Tidak hanya terbatas pada panggilan atau julukan. Ada pula sikap dari salah satu teman sekelas atau bahkan seangkatan yang tidak kita sukai, *yang perlu menjadi koreksi bagi diri sendiri, kenapa juga kita tiddak menyukai sikap anak tersebut? Apa kita sudah koreksi? Apa kita sudah benar 100%? Sehingga kita bisa dengan mudahnya men-judge dodok itu? Atau, selama ini, kita hanya ikut-ikutan teman yang lain untuk sekedar mem-bully atau menjauhi sosok tersebut?*
Hey gals, they are human too right? Same with us. They have a same conditions to keep alive. Kita bukan tuhan, kita bukan hakim dan kita nggak punya hak, untuk asal menghakimi dia.
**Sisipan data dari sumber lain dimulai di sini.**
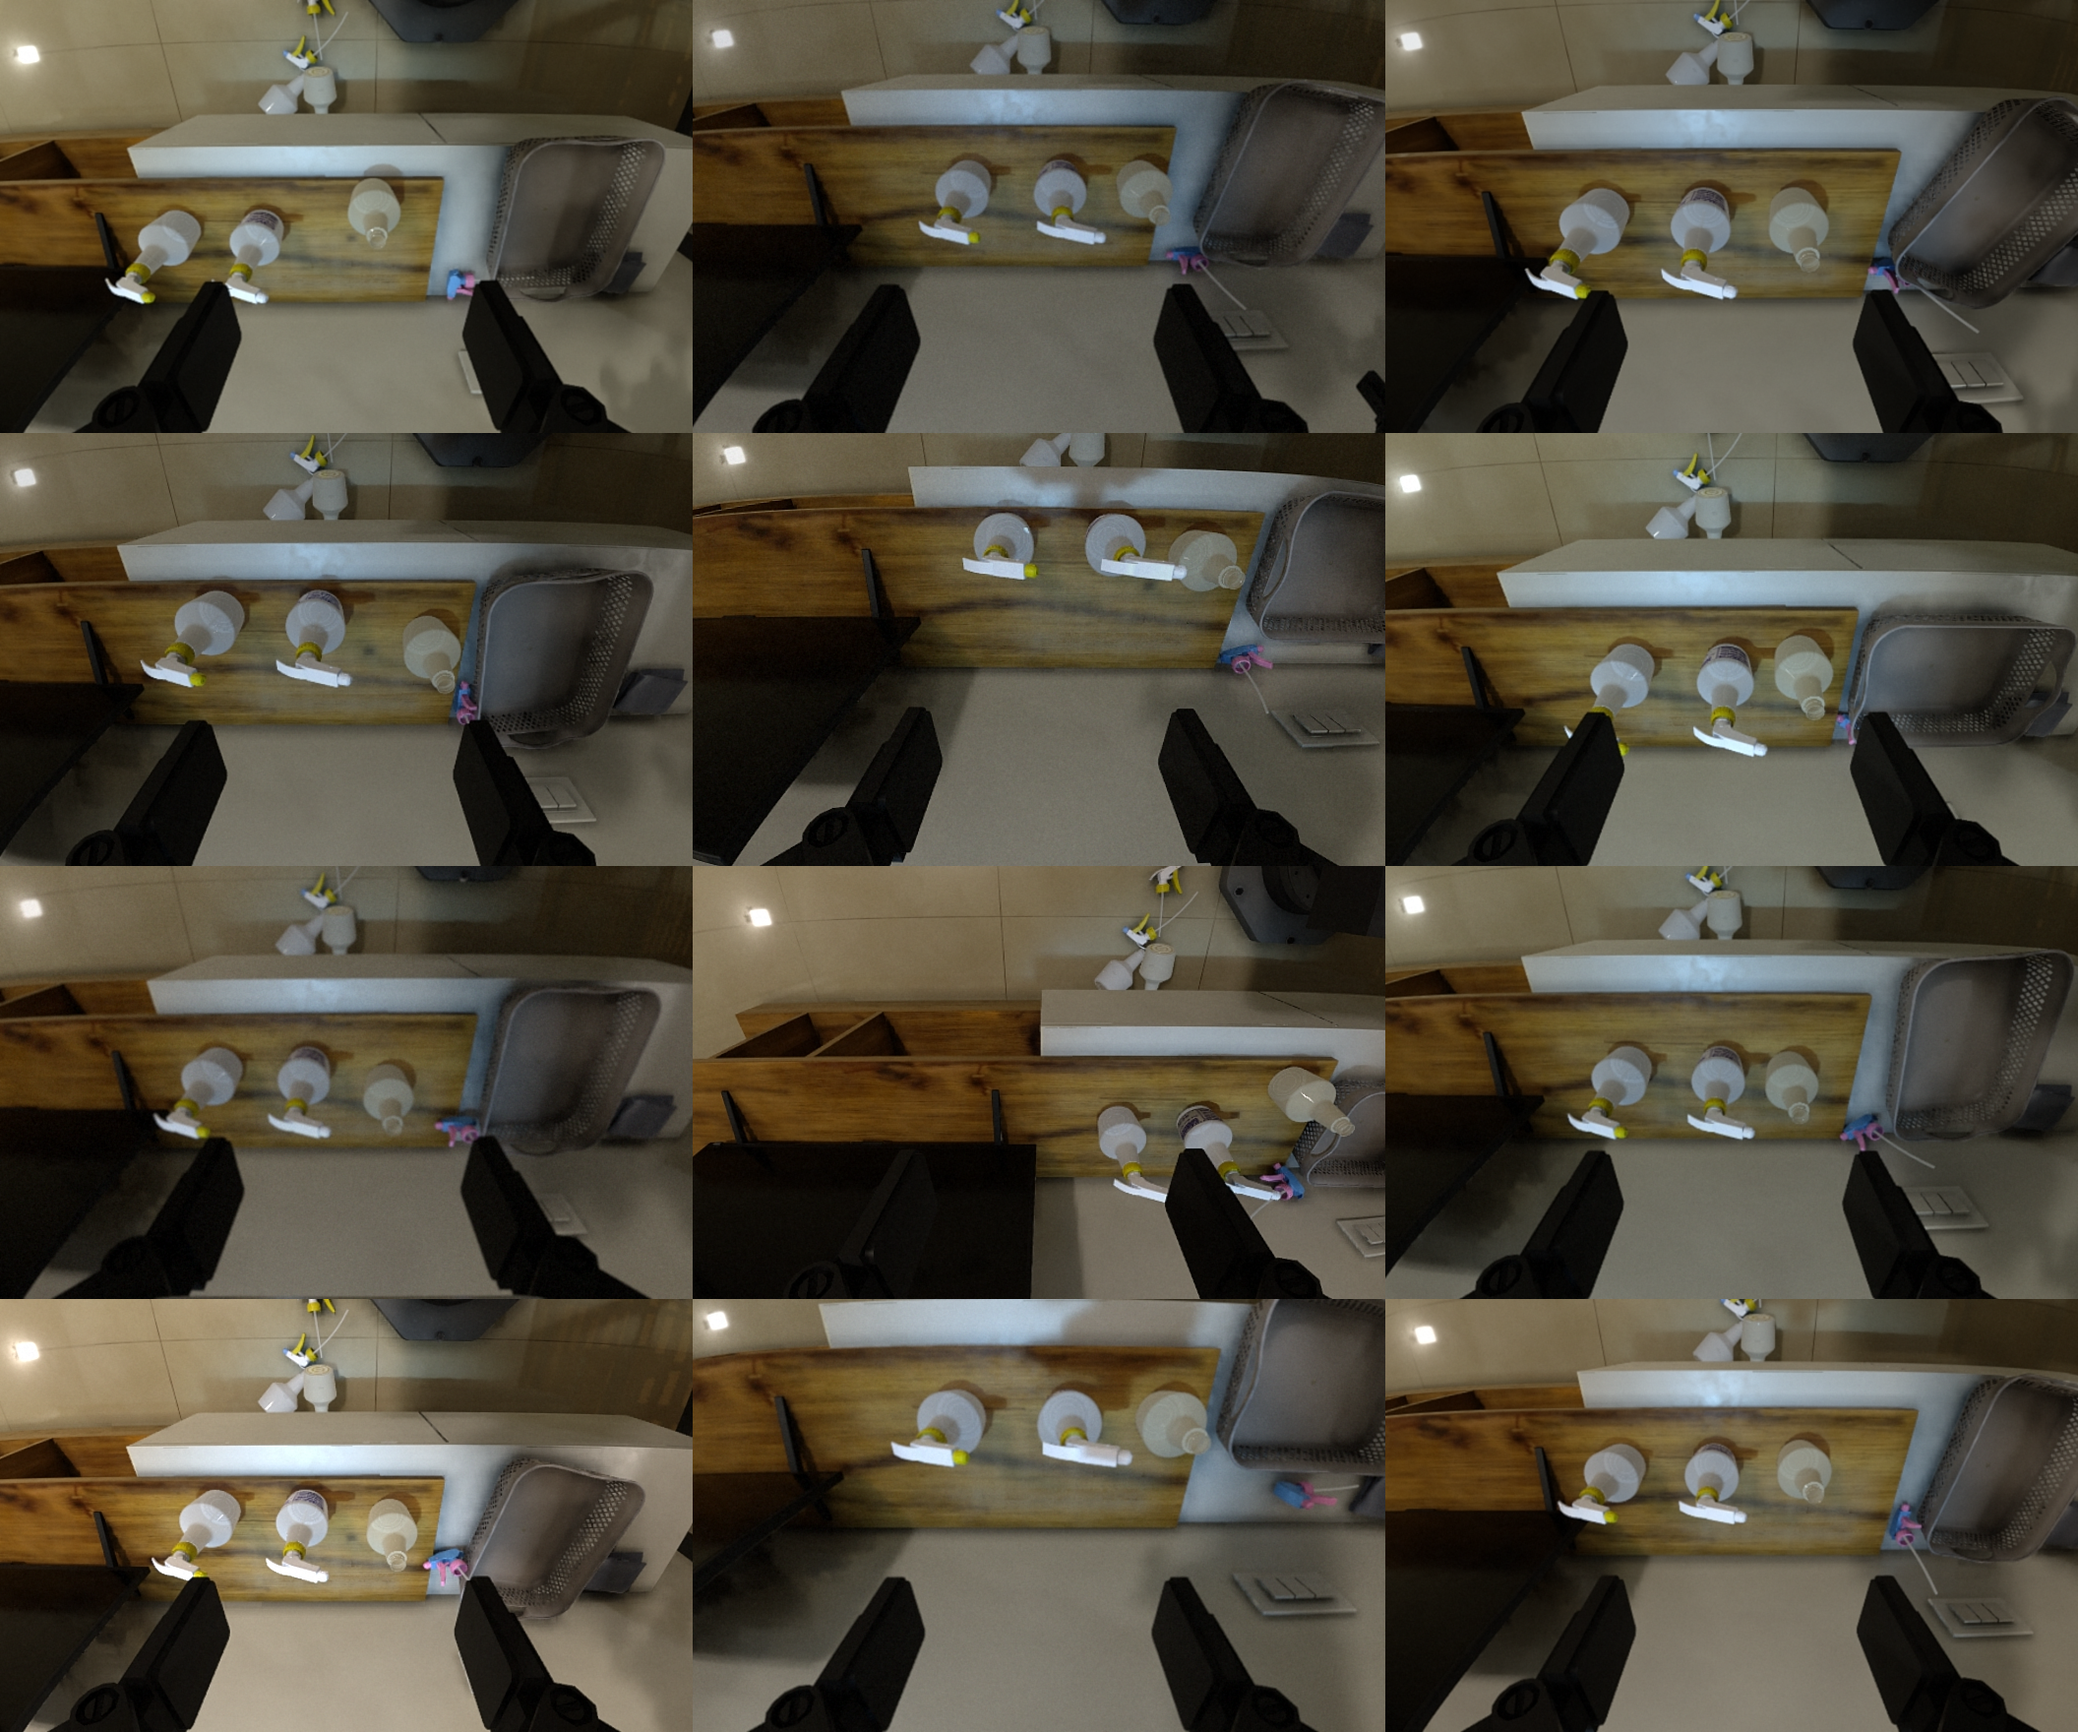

Anggap saja kita ada di posisi sosok yang di-Bully, bagaimana perasaan kita?
Sosok yang di-Bully, secara nggak langsung, mengalami tekanan psikologis, yang bahkan tidak diketahui oleh orang-orang disekitar mereka. Sehingga, suatu saat, jika tekanan itu semakin besar, berujung pada hal-hal yang tidak kita duga sebelumnya? Ambil satu contoh ekstrim, Drop out. Apa kita pernah berfikir? Bagaimana kehidupan sosok yang di-bully itu ketika dia memasuki sekolah baru? Tidak serta-merta dia menjadi sosok yang langsung bisa beradaptasi dengan lingkungan baru. Tidak. Salah besar. Mungkin, dari luar, dia terlihat tegar, tapi jauh di lubuk hatinya, ia mengalami trauma psikologis yang akan terbawa hingga dia dewasa. Dia akan selalu takut menghadapi lingkungan baru, dia takut berteman dan menjadi anti sosial.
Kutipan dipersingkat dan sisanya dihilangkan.